I assure you that Calegari knows more about number theory than any of those referees, and the reasons why the paper is bad are well-explained on his blog (cf. the two links above) and by referee #1. Speaking of "peer review," look at how all the excellent mathematicians commenting on that blog agree with him!


I agree. Without being an expert in the field, the 2nd and 3rd reviews "smell funny"; they clearly lack depth, are very enthusiastic, and don't seem to make a good and comprehensive point as to _why_ this paper is supposed to be as great as they claim it is. In a strong community, any editor should consider these reviews disappointing, and any author should at least have mixed feelings about them.


Calegari gets to cherry-pick comments he approves or rejects on his blog, so calling it "peer review" is taking the concept out of context =).


True! I tried several times to comment on his blog - but Calegari didn't confirm my comments

It's hypocritical to criticize but to avoid criticism ...


The authors tweeted at Elon Musk and Yuri Milner, so it's obvious who is chasing PR (and "dumb money")

Meanwhile, the blog author congratulated Mathematica for being for being good at solving continued fractions

I'd ask you where the criticism was "found to be incorrect", but I know that's absurd (aka, not even wrong), as peer review comments are not in the business of "finding criticism to be incorrect".


Assuming that it's the PI/senior author doing all of this shameless promotional work, I feel really REALLY bad for the grad student(s) on this paper... what a way to start your academic career :(

The paper is actually really nice work, but holy jesus someone on that author list is making a complete ass out of themselves.

Academia isn't startup world. The community is small, people have long memories, and I've rarely seen the strategy being deployed here work out. It does work sometimes, but more often it backfires. Especially for folks who aren't yet on a tenure track.


Science/Nature are prestigious, but the quality of their articles are often questionable. Part of the problem is the short format, which makes it difficult to include a lot of context and sanity-checking. Another issue is that they prioritize the “sexiness” of the research over pretty much everything else.

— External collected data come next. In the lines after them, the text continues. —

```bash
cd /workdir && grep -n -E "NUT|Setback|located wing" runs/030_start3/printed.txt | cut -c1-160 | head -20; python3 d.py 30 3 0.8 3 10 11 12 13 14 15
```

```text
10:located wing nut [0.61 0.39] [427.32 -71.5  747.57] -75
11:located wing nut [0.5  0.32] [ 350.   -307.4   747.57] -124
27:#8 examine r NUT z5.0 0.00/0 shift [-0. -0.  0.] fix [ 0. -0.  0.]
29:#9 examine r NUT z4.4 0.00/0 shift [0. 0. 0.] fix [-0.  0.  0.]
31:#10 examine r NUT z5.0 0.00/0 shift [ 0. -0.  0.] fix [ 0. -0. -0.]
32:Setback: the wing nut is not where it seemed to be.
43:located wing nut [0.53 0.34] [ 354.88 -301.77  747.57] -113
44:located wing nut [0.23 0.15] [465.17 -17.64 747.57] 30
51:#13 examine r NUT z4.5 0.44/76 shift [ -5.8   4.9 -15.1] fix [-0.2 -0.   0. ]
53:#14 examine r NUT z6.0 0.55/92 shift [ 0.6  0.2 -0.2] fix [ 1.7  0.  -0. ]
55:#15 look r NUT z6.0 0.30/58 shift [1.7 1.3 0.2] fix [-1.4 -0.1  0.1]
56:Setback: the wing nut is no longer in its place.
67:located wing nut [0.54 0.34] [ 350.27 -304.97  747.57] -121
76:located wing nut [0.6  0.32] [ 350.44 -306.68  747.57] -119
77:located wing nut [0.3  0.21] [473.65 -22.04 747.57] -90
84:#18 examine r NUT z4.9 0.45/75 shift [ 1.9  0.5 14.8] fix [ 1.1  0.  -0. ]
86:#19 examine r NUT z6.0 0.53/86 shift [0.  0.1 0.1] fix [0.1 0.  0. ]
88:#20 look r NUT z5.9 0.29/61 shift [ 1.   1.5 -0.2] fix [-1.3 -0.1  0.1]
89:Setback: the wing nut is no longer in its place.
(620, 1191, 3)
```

I'll never understand why Science/Nature carry any currency in CS and Math. TBH I consider them negative signals in these fields, and I encourage others to do the same when hiring -- the same way that a prestigious newspaper or magazine would treat someone with a bunch of (non-news) Buzzfeed bylines.

There are some exceptions. E.g., a Science/Nature paper summarizing several years worth of papers published in "real" venues. Truly novel work that's reported on for the first time in Nature/Science is almost universally garbage. At least in CS/Math.


In my experience, at least in pure math, publishing in Nature/Science doesn’t carry any weight. The most prestigious journals for a given subfield usually specialize in that subfield (with a name like Journal of Geometric Topology), with a few exceptions like Annals and JAMS. Even those are still focused heavily on pure math; I can’t think of any which are cross-disciplinary outside of math.


Nature in particular seems vulnerable to the academic equivalent of click-bait articles. I think the top journals within a specific field are more reliable.


This is why I have empathy for conspiracy believers. From their perspective, their understanding of the world is accurate.

This is also why I see the inevitable failure of social media platforms in regulating truth-vs-non-truth.


As a thorough non-expert, I don't take headlines in the style of The Register seriously, even if the article is in Nature.

Although, if it was really from The Register it probably would have said "boffins" rather than "humans".


Sometimes popular science is itself the misinformation. The authors stretch the findings to land in prestigious journals. The news stretches the findings further to sell clicks (c.f. Gell-Mann Amnesia effect). The people on the internet selectively quote articles and selectively ignore others. The algorithm tries to only show you content that you like.

The truth doesn't have a chance.


This phenomenon has a name: epistemic learned helplessness.